Dentre as diferentes correntes da mística judaica descritas por Scholem, a

hassídica influenciou diretamente Martin Buber, cuja teoria é necessária para o

estudo e a compreensão da mística em seu aspecto dialógico relacional e ético. Buber (1977) desenvolveu uma filosofia existencialista da religião. A base de sua reflexão se encontra na alteridade, no diálogo entre o Eu (ser humano) e o Tu (o outro), o Isso (todas as coisas) e Deus, sendo, este, o Tu Eterno, O Totalmente Outro. São as palavras-princípio. O Tu é a presença. O Isso, um objeto. Os objetos existem para serem usados. O Eu não existe sozinho, constrói- se na relação. O homem é um ser de relação. O Tu é anterior ao Eu. O Eu se torna consciente de si no diálogo. O Eu passa a existir no encontro com o Tu. Trata-se de uma concepção fenomenológica da vida. O Eu experimenta o Isso, mas é com o Tu que ele se relaciona. É no diálogo com o Tu que o Eu vai encontrar a unidade. A relação com o Tu Eterno ocorre como de pessoa a pessoa. A relação com o Totalmente Outro é intersubjetiva. O Tu Eterno não pode ser intelectualizado, conceituado, nem encontrado no mundo ou fora dele. Nada pode ser compreendido fora de Deus, mas tudo deve ser apreendido Nele, nesta relação. Para Buber (1993), o que se diz de Deus são apenas metáforas. Afirma que, da ruptura com Deus, originam-se os problemas da humanidade: na ruptura do diálogo e na transformação do Tu e do Totalmente Outro no Isso. Para o autor, a relação dialógica exige responsabilidade. Todo relacionamento deve ser responsável. Aí se encontra sua ética.

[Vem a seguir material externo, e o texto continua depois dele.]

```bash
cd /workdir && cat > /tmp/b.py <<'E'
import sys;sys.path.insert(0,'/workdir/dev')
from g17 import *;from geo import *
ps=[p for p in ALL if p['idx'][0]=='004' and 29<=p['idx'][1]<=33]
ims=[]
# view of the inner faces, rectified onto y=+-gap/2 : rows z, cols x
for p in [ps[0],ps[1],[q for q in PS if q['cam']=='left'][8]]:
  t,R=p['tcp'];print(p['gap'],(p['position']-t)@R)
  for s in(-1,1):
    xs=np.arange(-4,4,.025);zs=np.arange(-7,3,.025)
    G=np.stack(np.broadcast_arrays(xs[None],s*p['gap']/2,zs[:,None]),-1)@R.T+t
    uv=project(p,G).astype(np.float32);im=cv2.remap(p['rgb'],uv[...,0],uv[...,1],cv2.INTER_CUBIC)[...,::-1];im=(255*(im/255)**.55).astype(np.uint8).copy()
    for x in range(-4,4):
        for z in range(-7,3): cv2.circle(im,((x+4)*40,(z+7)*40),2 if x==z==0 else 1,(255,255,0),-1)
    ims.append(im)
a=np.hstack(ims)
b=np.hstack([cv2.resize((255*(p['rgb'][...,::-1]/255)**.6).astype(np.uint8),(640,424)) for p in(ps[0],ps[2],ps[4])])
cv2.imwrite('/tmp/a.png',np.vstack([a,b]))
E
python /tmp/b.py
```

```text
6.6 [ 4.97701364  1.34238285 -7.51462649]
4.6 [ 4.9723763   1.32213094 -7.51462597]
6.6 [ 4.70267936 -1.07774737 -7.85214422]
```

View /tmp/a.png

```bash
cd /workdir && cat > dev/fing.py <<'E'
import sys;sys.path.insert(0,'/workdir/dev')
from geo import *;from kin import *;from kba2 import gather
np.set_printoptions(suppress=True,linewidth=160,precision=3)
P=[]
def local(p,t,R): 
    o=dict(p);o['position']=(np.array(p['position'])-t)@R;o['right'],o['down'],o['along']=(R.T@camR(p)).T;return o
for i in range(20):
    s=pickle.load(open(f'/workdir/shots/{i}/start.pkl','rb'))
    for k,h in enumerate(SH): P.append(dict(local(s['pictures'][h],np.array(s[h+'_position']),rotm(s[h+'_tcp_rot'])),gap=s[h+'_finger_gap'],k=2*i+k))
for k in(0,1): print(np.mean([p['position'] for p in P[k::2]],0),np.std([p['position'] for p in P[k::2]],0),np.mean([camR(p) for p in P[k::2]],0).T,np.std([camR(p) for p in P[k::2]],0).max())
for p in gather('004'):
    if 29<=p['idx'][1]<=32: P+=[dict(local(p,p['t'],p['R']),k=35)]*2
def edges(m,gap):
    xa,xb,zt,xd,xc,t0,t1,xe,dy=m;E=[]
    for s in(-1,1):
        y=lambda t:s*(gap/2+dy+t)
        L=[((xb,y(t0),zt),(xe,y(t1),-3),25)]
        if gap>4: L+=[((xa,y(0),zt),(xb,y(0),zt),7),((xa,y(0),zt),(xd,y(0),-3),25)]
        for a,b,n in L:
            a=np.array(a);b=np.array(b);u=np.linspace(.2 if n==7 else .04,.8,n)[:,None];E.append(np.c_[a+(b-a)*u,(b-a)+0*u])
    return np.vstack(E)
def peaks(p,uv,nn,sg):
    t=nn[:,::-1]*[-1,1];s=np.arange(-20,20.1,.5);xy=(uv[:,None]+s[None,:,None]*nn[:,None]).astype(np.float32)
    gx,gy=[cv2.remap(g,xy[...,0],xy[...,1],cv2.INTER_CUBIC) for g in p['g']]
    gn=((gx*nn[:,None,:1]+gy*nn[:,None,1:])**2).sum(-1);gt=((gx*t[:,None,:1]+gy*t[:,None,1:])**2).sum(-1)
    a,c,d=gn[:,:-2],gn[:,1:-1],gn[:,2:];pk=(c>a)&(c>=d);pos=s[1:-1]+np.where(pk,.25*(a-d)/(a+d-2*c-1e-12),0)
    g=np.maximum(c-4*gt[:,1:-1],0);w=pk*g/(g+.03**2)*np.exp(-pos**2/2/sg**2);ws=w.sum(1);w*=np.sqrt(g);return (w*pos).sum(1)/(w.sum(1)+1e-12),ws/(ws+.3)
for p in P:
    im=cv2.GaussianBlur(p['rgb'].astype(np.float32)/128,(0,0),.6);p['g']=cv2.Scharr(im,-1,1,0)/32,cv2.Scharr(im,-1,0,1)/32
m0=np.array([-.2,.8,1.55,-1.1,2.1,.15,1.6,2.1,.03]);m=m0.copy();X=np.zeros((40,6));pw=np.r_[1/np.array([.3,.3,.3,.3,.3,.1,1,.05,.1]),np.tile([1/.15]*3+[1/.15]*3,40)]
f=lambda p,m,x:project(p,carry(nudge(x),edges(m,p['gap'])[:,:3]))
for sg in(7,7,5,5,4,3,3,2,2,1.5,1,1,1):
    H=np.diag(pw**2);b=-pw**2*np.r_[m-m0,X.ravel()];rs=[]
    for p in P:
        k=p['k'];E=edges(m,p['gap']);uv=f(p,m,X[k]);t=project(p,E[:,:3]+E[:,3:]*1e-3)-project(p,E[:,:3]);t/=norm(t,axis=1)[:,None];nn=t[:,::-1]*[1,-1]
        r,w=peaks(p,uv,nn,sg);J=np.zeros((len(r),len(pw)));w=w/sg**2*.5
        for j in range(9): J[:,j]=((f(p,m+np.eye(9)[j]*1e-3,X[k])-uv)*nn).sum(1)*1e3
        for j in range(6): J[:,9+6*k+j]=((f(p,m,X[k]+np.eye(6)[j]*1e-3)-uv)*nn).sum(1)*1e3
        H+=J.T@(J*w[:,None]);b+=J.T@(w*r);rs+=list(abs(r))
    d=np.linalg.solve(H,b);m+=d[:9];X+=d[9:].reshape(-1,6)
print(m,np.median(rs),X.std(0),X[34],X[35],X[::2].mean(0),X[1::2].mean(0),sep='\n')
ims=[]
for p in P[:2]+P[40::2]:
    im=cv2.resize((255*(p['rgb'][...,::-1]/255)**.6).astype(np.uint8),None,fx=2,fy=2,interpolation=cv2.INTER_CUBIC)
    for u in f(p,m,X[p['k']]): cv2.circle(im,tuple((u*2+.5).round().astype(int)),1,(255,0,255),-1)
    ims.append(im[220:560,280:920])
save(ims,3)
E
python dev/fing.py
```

Buber (1993) considera ética e religião indissociáveis. Sua doutrina é profundamente humanista. A realidade humana é o caminho para Deus. Cada Tu individualizado, diz ele, é uma perspectiva para Ele, o Tu Eterno. O objetivo final de toda relação se encontra no Tu Eterno e está presente em qualquer sujeito que busque a transcendência. A manifestação do Tu Eterno só ocorre na relação ética, seja com o Tu, seja com o Isso. Não é possível compreender nada fora de Deus, afirma Buber (1977), mas é preciso apreender tudo Nele, o que significa na relação Eu e Tu. Buber acreditava que, nessa perspectiva relacional ética dialógica e responsável, haveria possibilidade de salvação para a humanidade.

Tradicionalmente o judaísmo criou um hiato muito grande entre Deus e os homens. Um Deus amedrontador faz parte da tradição hebraica, e o seu distanciamento é alimentado pela discussão, muito controversa, sobre a inexistência do verbo ser, no hebraico, porque só Deus É. O crente vive a sensação de inacessibilidade de Deus e total impossibilidade de ver o seu rosto ou saber o seu nome. Bogomoletz (in TEIXEIRA, 2004, p. 235) cita Heschel, afirmando que a pessoa bíblica “veria uma reivindicação de união com Deus como blasfêmia. A consciência profética está marcada por um sentimento estremecedor da inaproximável santidade de Deus”, postura essa antagônica aos grandes místicos cristãos, cujo Deus Amor não só permite como anseia pela união.